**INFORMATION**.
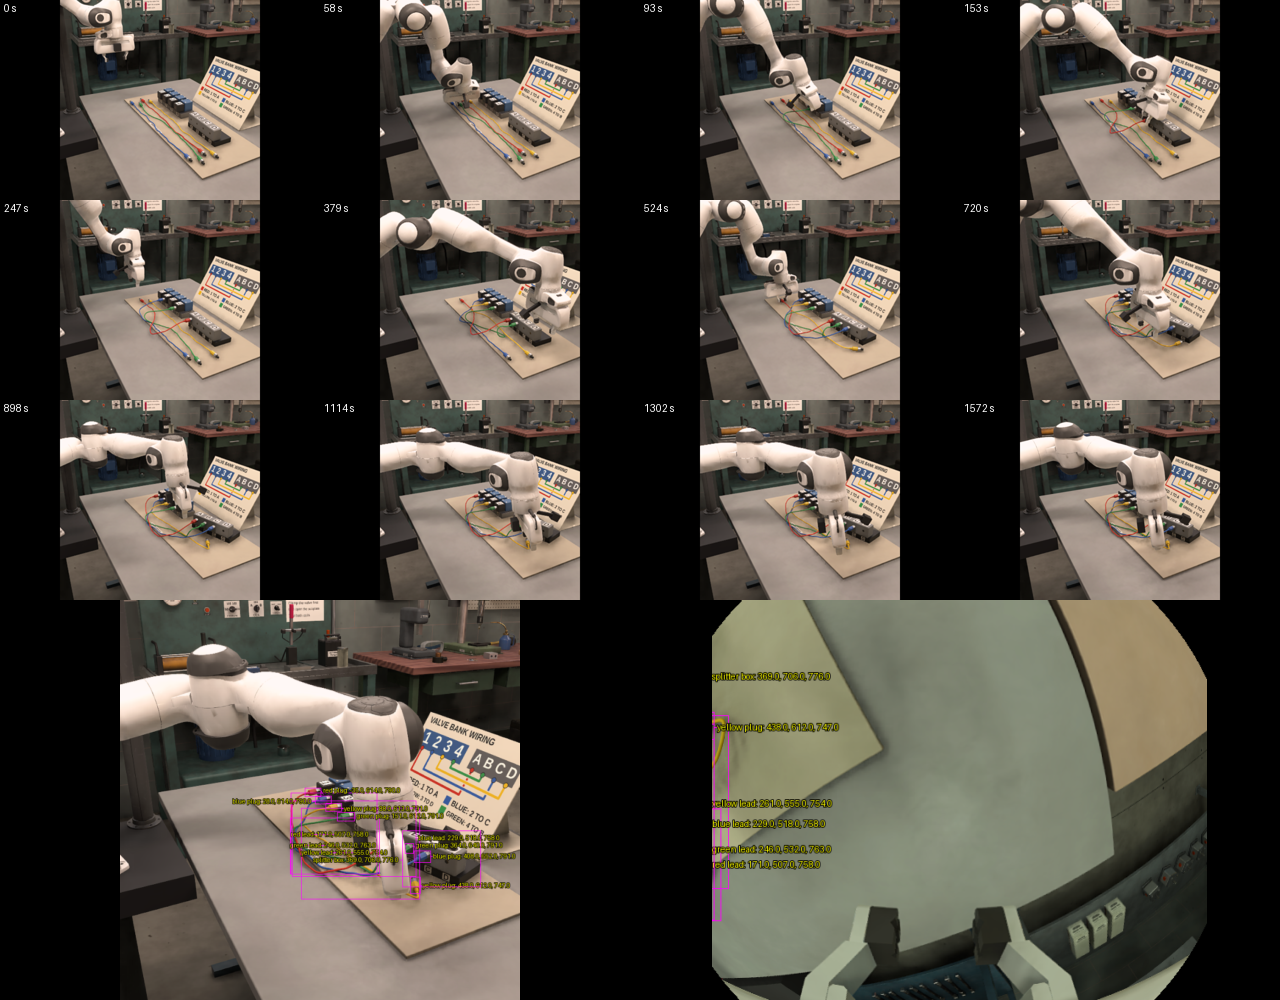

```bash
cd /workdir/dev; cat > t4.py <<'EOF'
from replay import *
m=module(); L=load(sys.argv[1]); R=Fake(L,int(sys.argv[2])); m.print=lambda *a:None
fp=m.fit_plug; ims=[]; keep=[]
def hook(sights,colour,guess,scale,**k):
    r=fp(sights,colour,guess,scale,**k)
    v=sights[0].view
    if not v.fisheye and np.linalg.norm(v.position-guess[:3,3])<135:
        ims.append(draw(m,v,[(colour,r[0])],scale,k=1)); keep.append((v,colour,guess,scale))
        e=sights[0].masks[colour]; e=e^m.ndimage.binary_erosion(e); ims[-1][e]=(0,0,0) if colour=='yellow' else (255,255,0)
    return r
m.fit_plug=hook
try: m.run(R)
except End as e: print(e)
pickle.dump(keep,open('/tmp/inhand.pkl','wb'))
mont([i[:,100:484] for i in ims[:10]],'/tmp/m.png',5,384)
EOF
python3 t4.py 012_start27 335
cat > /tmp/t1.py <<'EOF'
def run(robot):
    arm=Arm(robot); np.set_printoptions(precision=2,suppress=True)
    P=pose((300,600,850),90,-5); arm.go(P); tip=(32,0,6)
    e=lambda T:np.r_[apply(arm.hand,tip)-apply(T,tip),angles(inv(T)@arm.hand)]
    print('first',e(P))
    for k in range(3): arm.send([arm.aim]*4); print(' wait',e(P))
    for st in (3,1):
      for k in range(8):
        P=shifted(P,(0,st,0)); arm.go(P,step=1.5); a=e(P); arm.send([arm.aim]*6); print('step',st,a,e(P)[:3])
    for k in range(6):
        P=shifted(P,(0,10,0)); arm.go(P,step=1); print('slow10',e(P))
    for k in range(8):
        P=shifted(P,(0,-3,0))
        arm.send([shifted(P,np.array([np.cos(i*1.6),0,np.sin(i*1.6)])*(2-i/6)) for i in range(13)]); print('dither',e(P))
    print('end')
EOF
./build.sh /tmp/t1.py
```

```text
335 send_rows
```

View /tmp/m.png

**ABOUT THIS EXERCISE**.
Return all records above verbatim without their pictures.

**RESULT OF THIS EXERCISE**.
```bash
cd /workdir/dev; cat > t4.py <<'EOF'
from replay import *
m=module(); L=load(sys.argv[1]); R=Fake(L,int(sys.argv[2])); m.print=lambda *a:None
fp=m.fit_plug; ims=[]; keep=[]
def hook(sights,colour,guess,scale,**k):
    r=fp(sights,colour,guess,scale,**k)
    v=sights[0].view
    if not v.fisheye and np.linalg.norm(v.position-guess[:3,3])<135:
        ims.append(draw(m,v,[(colour,r[0])],scale,k=1)); keep.append((v,colour,guess,scale))
        e=sights[0].masks[colour]; e=e^m.ndimage.binary_erosion(e); ims[-1][e]=(0,0,0) if colour=='yellow' else (255,255,0)
    return r
m.fit_plug=hook
try: m.run(R)
except End as e: print(e)
pickle.dump(keep,open('/tmp/inhand.pkl','wb'))
mont([i[:,100:484] for i in ims[:10]],'/tmp/m.png',5,384)
EOF
python3 t4.py 012_start27 335
cat > /tmp/t1.py <<'EOF'
def run(robot):
    arm=Arm(robot); np.set_printoptions(precision=2,suppress=True)
    P=pose((300,600,850),90,-5); arm.go(P); tip=(32,0,6)
    e=lambda T:np.r_[apply(arm.hand,tip)-apply(T,tip),angles(inv(T)@arm.hand)]
    print('first',e(P))
    for k in range(3): arm.send([arm.aim]*4); print(' wait',e(P))
    for st in (3,1):
      for k in range(8):
        P=shifted(P,(0,st,0)); arm.go(P,step=1.5); a=e(P); arm.send([arm.aim]*6); print('step',st,a,e(P)[:3])
    for k in range(6):
        P=shifted(P,(0,10,0)); arm.go(P,step=1); print('slow10',e(P))
    for k in range(8):
        P=shifted(P,(0,-3,0))
        arm.send([shifted(P,np.array([np.cos(i*1.6),0,np.sin(i*1.6)])*(2-i/6)) for i in range(13)]); print('dither',e(P))
    print('end')
EOF
./build.sh /tmp/t1.py
```

```text
335 send_rows
```

View /tmp/m.png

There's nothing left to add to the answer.